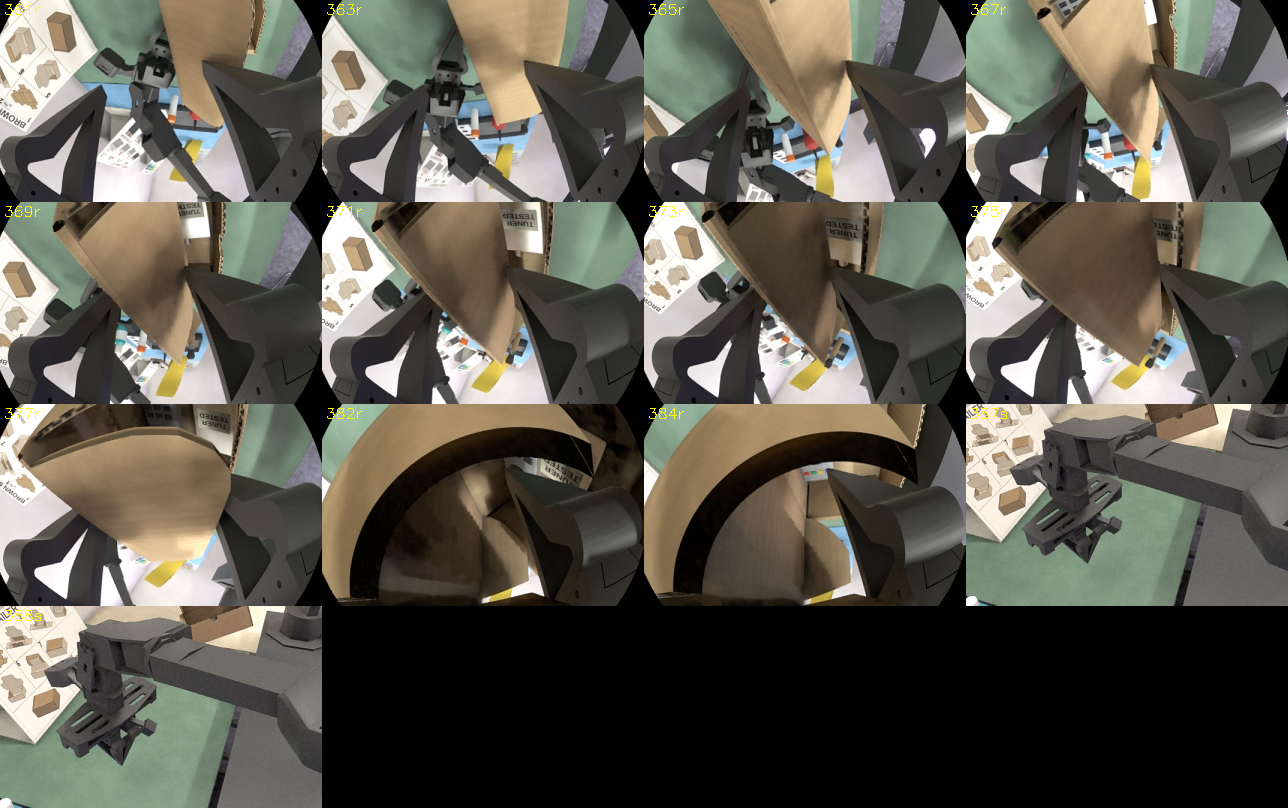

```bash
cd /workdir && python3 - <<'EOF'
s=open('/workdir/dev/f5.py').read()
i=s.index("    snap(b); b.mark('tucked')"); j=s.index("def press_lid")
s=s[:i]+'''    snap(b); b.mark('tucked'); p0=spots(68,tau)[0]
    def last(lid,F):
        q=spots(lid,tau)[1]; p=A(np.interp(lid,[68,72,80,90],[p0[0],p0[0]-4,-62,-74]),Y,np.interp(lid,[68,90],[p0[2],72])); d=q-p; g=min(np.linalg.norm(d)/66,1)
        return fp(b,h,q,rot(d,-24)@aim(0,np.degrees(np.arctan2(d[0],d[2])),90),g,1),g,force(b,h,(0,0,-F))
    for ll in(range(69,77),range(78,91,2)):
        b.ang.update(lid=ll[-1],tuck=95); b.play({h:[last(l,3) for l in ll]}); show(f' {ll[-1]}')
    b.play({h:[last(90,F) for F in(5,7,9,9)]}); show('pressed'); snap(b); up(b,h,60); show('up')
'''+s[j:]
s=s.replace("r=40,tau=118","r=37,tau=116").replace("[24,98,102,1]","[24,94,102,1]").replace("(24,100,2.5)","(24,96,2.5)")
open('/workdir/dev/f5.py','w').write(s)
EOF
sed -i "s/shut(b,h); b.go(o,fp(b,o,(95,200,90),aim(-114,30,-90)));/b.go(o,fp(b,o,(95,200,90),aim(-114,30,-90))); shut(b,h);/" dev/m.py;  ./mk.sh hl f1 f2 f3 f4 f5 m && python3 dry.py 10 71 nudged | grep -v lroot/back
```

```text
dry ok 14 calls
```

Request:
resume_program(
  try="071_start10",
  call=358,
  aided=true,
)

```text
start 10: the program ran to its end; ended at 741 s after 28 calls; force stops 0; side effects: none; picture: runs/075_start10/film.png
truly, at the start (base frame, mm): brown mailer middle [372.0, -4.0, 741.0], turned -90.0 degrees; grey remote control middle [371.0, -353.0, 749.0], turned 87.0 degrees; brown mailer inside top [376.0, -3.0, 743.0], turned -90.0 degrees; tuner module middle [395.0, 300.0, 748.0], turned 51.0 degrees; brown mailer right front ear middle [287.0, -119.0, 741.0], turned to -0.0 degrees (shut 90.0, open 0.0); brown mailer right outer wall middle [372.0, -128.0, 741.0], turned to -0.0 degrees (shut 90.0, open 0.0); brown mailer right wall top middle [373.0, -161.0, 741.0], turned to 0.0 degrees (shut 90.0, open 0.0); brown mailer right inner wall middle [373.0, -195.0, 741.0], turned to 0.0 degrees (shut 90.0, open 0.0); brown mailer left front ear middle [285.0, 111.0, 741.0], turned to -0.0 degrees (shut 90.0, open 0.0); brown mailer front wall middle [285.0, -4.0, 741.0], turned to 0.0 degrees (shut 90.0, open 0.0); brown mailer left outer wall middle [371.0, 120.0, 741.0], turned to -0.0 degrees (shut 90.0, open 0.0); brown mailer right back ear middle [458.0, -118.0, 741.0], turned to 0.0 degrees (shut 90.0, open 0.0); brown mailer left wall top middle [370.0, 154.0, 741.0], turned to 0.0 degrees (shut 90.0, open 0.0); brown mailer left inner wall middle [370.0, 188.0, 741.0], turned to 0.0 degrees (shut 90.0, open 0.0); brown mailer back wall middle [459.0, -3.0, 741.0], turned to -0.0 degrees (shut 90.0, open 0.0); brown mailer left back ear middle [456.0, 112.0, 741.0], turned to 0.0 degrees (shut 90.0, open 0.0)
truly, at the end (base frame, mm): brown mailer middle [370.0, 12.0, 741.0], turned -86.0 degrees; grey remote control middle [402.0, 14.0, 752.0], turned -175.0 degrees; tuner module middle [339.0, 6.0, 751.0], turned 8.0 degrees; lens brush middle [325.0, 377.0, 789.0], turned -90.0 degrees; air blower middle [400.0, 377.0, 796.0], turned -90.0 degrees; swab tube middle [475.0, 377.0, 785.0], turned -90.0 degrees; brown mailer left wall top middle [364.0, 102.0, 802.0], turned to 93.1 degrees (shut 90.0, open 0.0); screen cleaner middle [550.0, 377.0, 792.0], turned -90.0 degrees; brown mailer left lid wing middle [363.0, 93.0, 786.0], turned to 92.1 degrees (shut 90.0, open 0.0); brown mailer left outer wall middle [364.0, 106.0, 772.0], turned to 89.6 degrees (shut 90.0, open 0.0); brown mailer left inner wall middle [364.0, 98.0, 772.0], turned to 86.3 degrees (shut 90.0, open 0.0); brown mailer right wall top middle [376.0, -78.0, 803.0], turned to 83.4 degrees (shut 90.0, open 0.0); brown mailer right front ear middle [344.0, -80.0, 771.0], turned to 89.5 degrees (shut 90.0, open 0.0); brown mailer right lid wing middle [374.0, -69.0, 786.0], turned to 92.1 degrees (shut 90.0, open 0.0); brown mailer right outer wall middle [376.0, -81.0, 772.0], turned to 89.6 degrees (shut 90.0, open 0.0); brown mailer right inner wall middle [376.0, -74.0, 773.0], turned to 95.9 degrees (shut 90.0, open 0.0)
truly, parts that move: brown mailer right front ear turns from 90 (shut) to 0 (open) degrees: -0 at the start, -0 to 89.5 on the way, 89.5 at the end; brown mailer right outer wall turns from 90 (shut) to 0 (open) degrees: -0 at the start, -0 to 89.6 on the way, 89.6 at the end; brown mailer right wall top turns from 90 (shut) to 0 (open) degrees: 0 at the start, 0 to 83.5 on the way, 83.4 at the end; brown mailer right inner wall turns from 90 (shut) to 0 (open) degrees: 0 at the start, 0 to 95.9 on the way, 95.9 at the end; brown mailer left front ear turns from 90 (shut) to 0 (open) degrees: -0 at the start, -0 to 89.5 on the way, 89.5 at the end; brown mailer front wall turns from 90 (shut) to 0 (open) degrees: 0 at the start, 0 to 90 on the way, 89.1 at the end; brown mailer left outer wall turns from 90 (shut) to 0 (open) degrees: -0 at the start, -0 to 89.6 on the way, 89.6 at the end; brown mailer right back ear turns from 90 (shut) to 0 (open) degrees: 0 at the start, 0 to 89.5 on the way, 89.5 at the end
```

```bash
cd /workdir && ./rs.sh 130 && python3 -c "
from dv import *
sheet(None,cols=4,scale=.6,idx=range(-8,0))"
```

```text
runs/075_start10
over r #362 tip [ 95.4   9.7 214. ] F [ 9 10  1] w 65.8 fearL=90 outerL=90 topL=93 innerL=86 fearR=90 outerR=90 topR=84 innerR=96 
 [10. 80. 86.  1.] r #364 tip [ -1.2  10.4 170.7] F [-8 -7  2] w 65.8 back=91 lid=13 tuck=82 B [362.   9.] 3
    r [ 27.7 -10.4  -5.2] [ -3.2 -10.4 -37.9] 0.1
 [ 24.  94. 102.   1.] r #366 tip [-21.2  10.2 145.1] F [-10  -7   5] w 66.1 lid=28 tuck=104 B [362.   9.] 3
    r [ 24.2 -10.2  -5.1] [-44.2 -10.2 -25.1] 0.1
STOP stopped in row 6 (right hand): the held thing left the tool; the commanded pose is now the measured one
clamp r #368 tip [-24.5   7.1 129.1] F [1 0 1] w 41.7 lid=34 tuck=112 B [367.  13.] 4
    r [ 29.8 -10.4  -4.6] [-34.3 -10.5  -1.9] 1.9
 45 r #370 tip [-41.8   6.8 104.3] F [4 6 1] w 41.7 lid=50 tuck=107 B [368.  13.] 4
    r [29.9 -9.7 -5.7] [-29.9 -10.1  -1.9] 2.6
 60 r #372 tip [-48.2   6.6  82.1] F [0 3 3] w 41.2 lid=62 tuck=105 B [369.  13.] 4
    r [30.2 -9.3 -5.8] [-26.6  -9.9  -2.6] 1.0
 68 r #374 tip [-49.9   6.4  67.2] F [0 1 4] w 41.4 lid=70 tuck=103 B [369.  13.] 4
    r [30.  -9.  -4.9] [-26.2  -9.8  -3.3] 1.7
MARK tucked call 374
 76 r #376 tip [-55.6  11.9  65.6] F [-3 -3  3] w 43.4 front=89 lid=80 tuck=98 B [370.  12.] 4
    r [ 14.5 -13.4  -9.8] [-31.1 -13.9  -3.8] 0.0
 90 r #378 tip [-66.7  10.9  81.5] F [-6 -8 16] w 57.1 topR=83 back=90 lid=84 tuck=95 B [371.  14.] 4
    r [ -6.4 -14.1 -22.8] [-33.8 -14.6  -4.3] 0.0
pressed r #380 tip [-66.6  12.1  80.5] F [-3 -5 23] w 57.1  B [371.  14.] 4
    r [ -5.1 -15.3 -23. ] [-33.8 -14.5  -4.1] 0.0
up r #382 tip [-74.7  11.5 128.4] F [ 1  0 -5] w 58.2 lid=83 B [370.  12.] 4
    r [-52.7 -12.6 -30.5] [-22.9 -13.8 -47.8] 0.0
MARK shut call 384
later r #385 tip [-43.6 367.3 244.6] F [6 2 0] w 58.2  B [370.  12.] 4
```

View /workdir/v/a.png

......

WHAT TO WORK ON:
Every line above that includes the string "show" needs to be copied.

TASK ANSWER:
        b.ang.update(lid=ll[-1],tuck=95); b.play({h:[last(l,3) for l in ll]}); show(f' {ll[-1]}')
    b.play({h:[last(90,F) for F in(5,7,9,9)]}); show('pressed'); snap(b); up(b,h,60); show('up')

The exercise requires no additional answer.